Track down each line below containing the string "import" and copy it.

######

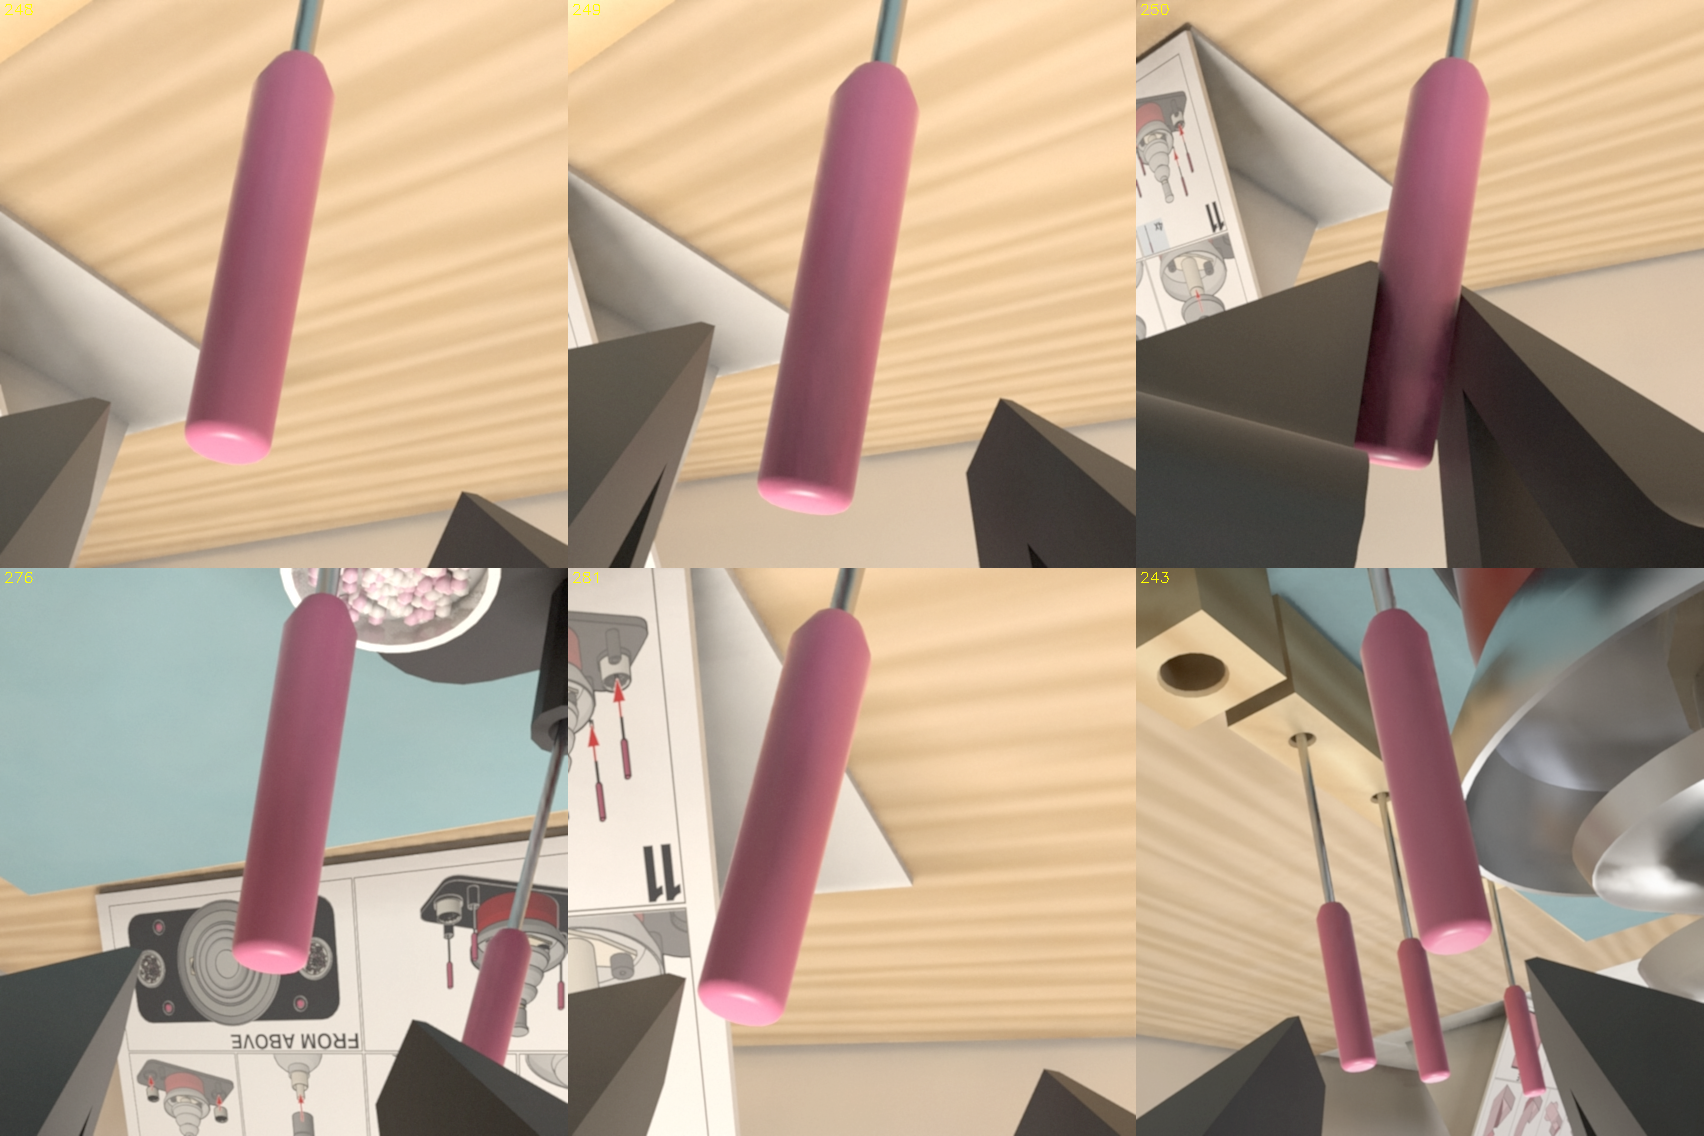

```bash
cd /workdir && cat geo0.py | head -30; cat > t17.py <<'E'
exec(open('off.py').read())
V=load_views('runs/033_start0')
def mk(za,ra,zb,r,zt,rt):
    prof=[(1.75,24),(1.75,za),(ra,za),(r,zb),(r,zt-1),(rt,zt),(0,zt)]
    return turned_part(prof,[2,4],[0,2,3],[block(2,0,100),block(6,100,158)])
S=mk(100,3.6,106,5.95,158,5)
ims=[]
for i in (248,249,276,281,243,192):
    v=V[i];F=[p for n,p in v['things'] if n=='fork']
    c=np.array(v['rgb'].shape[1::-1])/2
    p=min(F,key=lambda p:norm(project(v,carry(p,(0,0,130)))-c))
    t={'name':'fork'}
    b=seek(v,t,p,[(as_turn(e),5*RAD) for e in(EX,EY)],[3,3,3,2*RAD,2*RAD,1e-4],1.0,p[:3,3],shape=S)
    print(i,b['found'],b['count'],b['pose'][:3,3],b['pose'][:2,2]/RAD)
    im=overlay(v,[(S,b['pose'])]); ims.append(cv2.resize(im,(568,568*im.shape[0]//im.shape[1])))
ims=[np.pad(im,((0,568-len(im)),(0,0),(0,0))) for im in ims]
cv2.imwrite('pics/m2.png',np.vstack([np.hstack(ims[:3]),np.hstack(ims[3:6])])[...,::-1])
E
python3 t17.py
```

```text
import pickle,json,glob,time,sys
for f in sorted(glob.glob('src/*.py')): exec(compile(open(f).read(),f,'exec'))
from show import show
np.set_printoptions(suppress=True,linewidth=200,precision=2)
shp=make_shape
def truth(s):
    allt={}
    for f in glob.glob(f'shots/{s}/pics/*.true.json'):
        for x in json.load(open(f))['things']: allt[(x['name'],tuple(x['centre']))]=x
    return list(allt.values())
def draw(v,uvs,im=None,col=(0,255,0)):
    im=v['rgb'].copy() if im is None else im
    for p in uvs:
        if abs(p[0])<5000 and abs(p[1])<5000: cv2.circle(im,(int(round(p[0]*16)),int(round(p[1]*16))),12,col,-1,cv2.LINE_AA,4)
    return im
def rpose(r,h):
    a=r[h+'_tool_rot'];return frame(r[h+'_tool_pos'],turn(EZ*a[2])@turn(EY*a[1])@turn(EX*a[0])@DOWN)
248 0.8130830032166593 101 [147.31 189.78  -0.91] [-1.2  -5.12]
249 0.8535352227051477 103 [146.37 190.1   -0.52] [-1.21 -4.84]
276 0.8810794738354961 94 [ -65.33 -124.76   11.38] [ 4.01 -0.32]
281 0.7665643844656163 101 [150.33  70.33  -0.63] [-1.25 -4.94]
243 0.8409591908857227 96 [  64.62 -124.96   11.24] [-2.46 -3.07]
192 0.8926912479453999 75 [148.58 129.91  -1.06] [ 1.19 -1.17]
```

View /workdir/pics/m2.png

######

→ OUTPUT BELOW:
import pickle,json,glob,time,sys
from show import show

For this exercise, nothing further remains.